Universal Gym Equipment
- Founded: 1957; 69 years ago
- Founder: Harold Zinkin
- Defunct: 2006
- Fate: Acquired by Nautilus, Inc.
- Parent: Flexible Flyer (1998-2006);

= Universal Gym Equipment =

American exercise equipment manufacturer

Universal Gym Equipment was an American manufacturer of exercise equipment, in particular weight machines. It was founded by Harold Zinkin in 1957. In 1998, it was acquired by Flexible Flyer. In 2006 it was acquired by Nautilus, Inc. The Universal Gym brand was subsequently discontinued except for a line of selectorized dumbbells.

==History==
Harold Zinkin was an enthusiastic weightlifter and bodybuilder in the 1930s. He was a habitué of the famous Muscle Beach bodybuilding milieu in southern California, was the first "Mr. California" in 1941, and finished second in the 1945 Mr. America contest.

Barbells and dumbbells had been used for strength training for many years, especially by weightlifters and bodybuilders. However, inexperienced users could injure themselves with these "free weights".

In the late 1940s and early 1950s, Zinkin operated several gyms in the Los Angeles area. Zinkin wanted to make strength training safer and more accessible to novices, and thus broaden the appeal of the sport. To that end, he developed the "weight machine". Instead of lifting a bar with weight plates on it, the user pulls or pushes a handle connected by levers or cables to a stack of weight plates riding on steel guideposts. This allows a user to perform weightlifting exercises with no risk of dropping the weight on himself.

It also allows weight resistance to be in any direction (i.e. down as well as up, or rotary), and for the user's range of motion to be constrained, thereby concentrating effort in a specific muscle group.

Another key feature was the much easier change of weight. With barbells and dumbbells, lifting at different weights required either a set of bells with different fixed weights, or else adding and removing weight plates at both ends, a process which could take up to a minute. On Zinkin's machines, the weight lifted was selected by inserting a pin into the weight stack; moving the pin took only a few seconds.

Zinkin marketed his machines under the "Universal Gym" trademark. They proved highly successful. He sold several custom-built units, and in 1963 began mass production.

The standard "Universal Gym" incorporated stations for eight or ten different exercises in a single large frame.

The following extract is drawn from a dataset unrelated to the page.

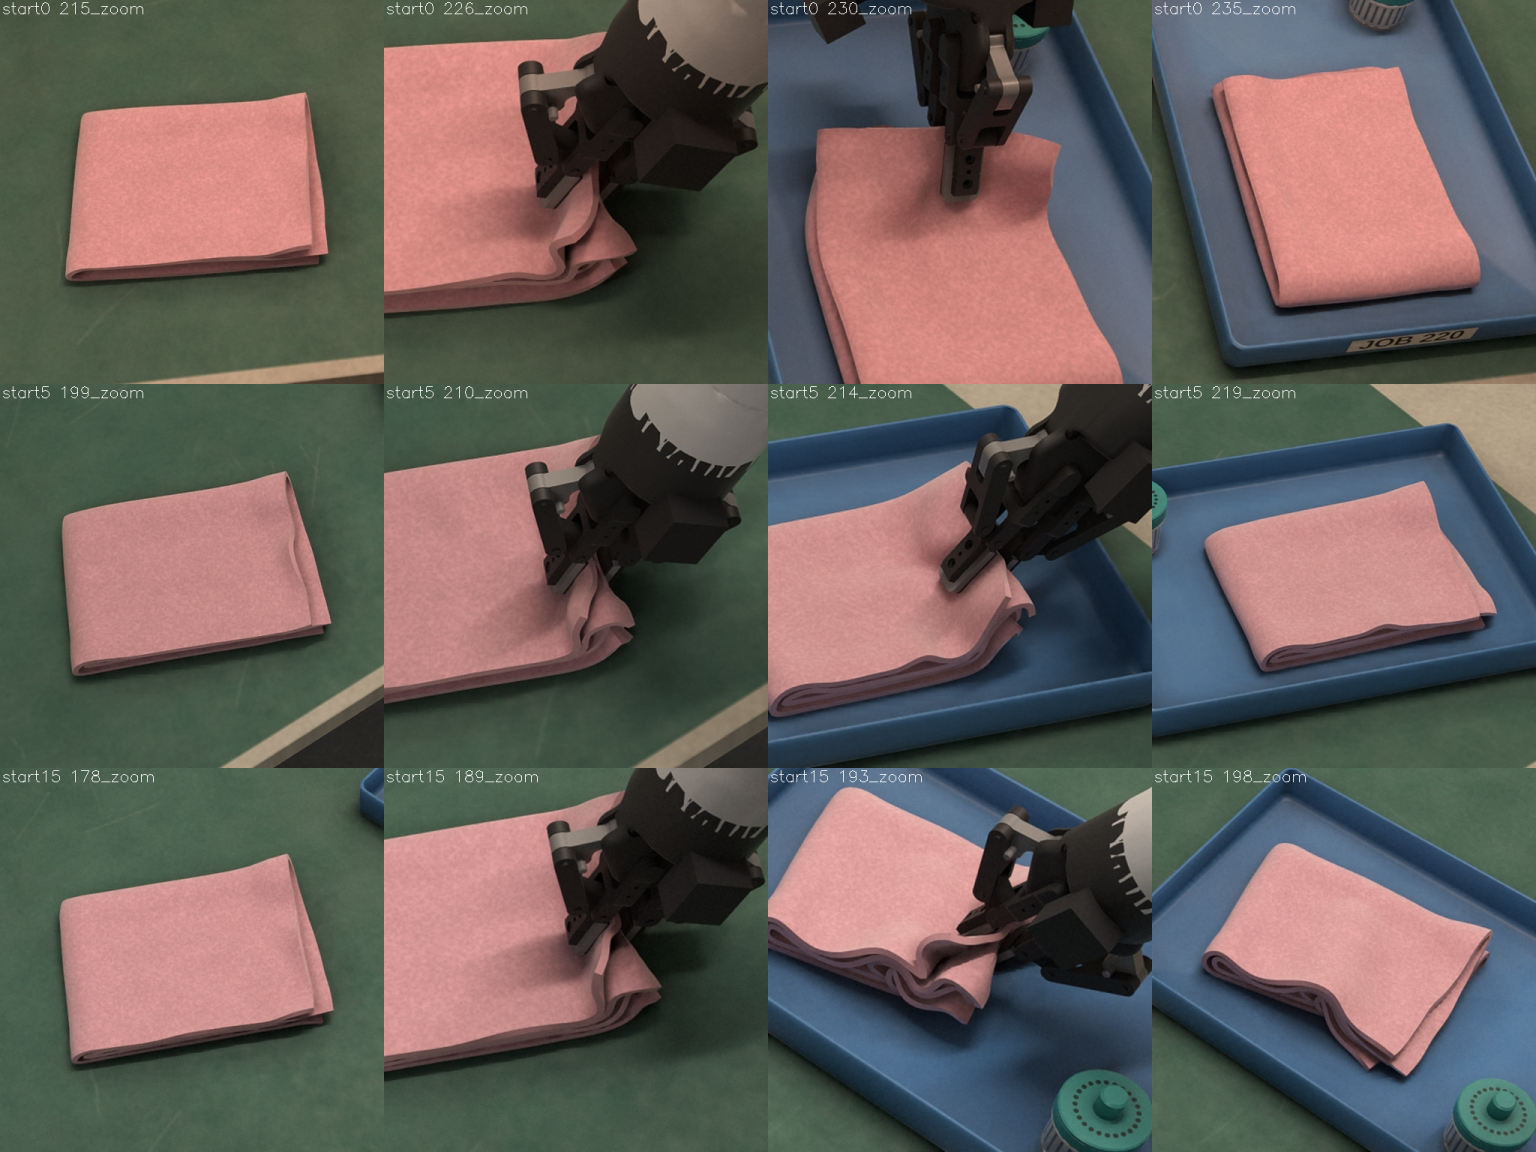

Often these units included non-weight exercise stations, such as a chin-up bar or a slant board for sit-ups.

Athletic and exercise venues of all sorts - schools, colleges, YMCAs, private gyms (such as the Vic Tanny chain), and professional sports teams - acquired Universal Gym machines to supplement or replace free weights.

Zinkin wrote later, "If I'm proud of anything, it's that machine and the fact that there probably isn't one professional athlete in the world who hasn't worked out on a Universal at least once."

Universal also offered single-exercise machines, and smaller units for home use. With its strong brand recognition, Universal also made and sold other fitness equipment, including free weights, weight lifting benches, and machines for cardiovascular exercise.

In 2004, the Universal product line included Power Circuit Single Stations, Free Weight Machines, Classic Chrome Single Stations, and Multi-Station Machines — all based on the design of Zinkin's original Universal Gym.

Universal had a number of industry "firsts", including such products as the "Dynamic Variable Resistance" technology that varied the resistance applied to muscle groups by an exercise machine throughout the entire range of motion.

However, from the 1980s onward, Universal faced increasing competition from Nautilus and other rivals. Zinkin retired from the company. In 1998, it was acquired by Flexible Flyer, a maker of outdoor recreational products such as sleds and swing sets. Flexible Flyer later decided that Universal did not fit its business. In 2006 Universal was acquired by Nautilus, Inc.In 2011, Nautilus released for a line of selectorized dumbbells under the Universal brand.